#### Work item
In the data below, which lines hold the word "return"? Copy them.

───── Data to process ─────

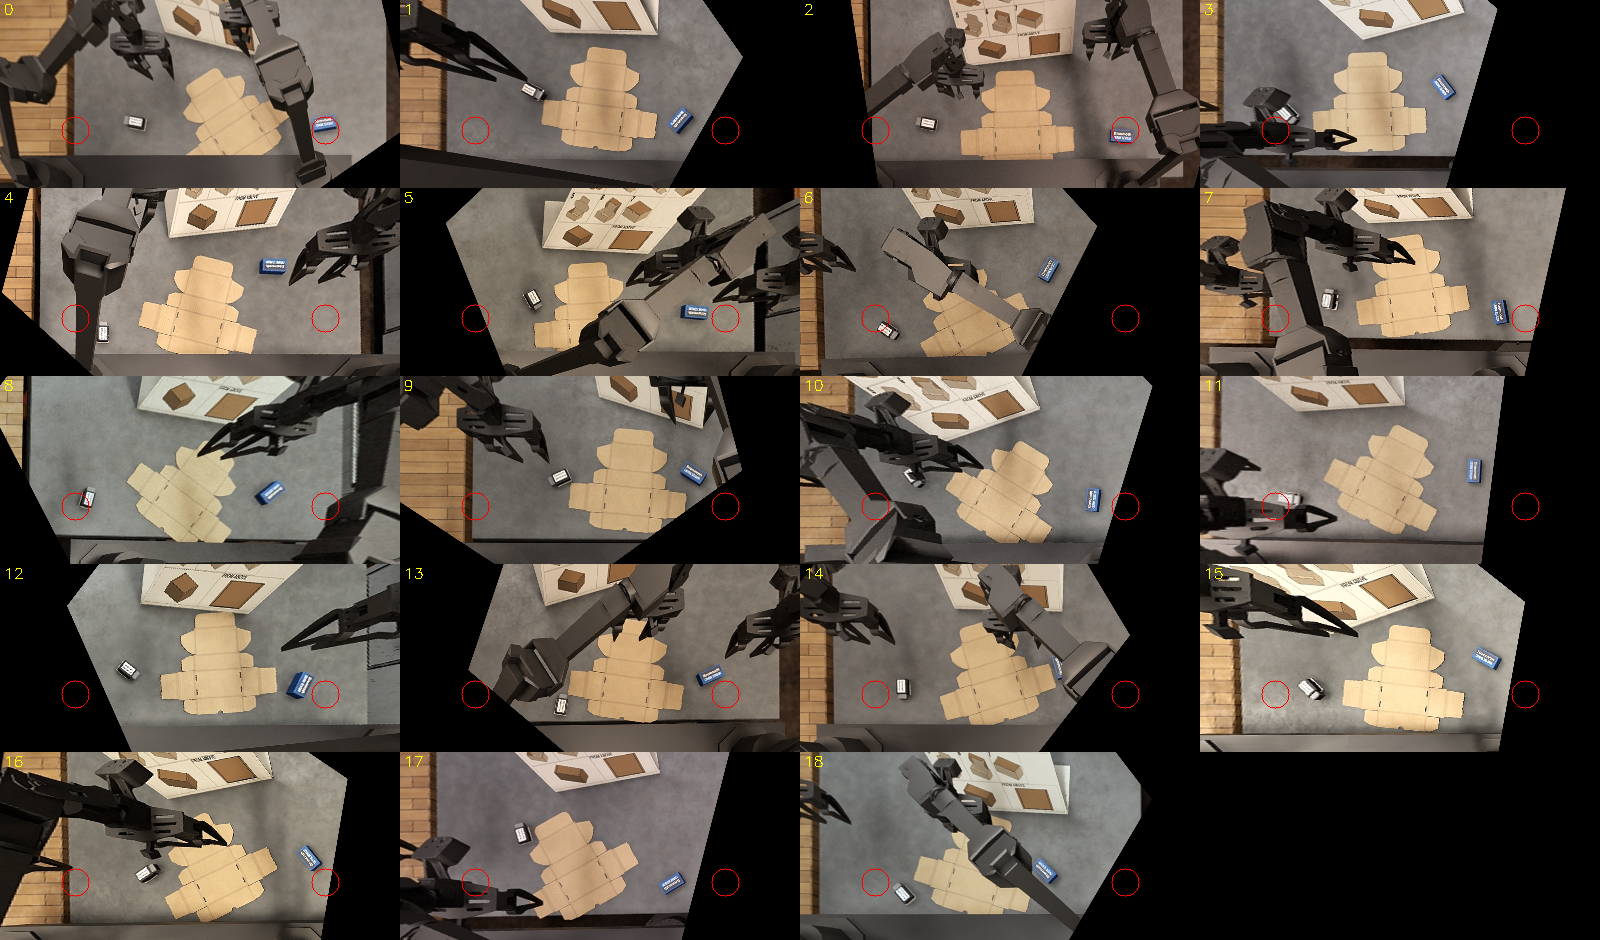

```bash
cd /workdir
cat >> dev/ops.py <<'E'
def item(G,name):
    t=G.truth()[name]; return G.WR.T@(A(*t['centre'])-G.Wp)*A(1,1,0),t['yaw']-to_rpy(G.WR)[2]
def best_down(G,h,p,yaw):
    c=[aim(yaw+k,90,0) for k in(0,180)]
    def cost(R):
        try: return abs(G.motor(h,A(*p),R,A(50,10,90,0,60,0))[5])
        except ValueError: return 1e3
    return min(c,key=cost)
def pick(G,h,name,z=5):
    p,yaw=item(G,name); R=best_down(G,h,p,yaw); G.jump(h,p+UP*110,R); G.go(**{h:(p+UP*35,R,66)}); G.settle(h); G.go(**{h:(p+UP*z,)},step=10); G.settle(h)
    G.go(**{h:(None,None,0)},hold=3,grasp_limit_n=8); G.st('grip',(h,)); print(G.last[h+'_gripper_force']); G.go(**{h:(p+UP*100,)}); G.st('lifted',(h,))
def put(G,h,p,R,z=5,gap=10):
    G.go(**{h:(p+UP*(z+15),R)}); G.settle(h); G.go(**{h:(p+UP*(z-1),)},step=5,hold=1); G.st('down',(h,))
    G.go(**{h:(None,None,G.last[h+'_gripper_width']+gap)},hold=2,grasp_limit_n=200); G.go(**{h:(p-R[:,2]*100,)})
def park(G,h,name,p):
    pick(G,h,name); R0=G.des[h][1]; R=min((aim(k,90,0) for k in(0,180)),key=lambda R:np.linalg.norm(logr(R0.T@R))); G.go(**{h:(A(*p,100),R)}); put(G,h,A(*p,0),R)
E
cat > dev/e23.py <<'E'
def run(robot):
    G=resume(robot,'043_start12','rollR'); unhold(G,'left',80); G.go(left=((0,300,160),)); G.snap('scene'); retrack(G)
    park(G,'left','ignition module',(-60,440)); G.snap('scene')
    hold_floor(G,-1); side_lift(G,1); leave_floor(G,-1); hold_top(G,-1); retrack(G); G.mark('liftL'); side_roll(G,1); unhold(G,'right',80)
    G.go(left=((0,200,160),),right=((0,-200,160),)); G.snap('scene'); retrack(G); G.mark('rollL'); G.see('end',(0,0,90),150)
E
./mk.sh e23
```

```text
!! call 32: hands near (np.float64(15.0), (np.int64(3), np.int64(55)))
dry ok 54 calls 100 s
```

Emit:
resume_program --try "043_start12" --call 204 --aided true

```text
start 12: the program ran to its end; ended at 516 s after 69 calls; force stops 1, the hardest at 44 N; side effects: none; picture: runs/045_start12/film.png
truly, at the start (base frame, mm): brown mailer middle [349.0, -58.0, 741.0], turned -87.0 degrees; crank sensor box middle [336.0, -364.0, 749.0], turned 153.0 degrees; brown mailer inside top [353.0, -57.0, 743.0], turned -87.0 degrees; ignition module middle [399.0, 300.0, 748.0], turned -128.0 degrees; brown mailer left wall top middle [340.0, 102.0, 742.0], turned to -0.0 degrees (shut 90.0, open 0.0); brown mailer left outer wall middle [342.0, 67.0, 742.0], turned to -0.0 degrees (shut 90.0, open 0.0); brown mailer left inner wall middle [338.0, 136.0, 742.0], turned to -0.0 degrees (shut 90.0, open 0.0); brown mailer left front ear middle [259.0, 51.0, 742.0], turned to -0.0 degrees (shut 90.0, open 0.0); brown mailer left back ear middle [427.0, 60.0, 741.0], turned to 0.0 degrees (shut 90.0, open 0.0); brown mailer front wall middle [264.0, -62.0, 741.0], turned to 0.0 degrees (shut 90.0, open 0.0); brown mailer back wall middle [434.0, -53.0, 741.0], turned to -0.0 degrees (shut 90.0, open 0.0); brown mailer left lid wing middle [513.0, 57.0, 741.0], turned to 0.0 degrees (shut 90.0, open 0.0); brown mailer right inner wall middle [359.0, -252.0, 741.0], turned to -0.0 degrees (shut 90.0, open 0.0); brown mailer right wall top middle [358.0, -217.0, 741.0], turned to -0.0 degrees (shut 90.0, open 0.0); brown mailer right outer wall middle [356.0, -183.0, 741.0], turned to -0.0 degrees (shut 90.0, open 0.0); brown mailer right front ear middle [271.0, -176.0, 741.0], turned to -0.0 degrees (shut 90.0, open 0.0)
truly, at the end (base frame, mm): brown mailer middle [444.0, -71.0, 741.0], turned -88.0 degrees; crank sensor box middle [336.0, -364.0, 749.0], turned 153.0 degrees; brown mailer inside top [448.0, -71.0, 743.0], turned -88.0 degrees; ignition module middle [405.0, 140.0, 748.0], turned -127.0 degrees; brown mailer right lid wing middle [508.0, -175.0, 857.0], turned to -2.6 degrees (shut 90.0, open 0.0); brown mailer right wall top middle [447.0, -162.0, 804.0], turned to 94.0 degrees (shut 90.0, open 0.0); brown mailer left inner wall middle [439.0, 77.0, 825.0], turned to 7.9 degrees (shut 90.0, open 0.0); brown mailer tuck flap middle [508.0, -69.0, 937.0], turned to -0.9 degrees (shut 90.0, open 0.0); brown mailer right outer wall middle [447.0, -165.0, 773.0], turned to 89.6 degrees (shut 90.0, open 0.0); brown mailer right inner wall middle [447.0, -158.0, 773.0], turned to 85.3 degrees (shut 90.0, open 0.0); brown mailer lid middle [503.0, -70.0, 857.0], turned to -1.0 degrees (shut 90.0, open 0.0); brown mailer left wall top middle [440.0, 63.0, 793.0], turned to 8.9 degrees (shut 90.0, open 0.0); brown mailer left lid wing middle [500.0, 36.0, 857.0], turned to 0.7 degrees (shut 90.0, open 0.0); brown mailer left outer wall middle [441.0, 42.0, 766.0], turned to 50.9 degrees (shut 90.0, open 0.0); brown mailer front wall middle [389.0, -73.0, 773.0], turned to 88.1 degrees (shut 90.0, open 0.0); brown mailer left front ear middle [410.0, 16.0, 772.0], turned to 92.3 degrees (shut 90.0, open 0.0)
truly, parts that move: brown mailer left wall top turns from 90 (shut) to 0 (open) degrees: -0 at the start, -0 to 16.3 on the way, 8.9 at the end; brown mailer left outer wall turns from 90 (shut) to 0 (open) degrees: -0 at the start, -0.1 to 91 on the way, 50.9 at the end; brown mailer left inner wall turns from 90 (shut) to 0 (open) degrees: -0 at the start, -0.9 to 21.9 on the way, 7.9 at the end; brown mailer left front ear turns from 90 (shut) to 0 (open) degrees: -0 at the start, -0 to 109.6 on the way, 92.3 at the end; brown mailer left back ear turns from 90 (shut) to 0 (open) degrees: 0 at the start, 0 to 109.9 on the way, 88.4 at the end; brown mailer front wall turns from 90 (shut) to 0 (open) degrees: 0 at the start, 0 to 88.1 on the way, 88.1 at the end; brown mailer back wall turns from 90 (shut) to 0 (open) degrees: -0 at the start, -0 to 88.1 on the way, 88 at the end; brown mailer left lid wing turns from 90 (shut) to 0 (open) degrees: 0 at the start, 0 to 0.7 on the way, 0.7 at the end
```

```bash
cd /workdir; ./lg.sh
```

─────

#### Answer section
    t=G.truth()[name]; return G.WR.T@(A(*t['centre'])-G.Wp)*A(1,1,0),t['yaw']-to_rpy(G.WR)[2]
        try: return abs(G.motor(h,A(*p),R,A(50,10,90,0,60,0))[5])
        except ValueError: return 1e3
    return min(c,key=cost)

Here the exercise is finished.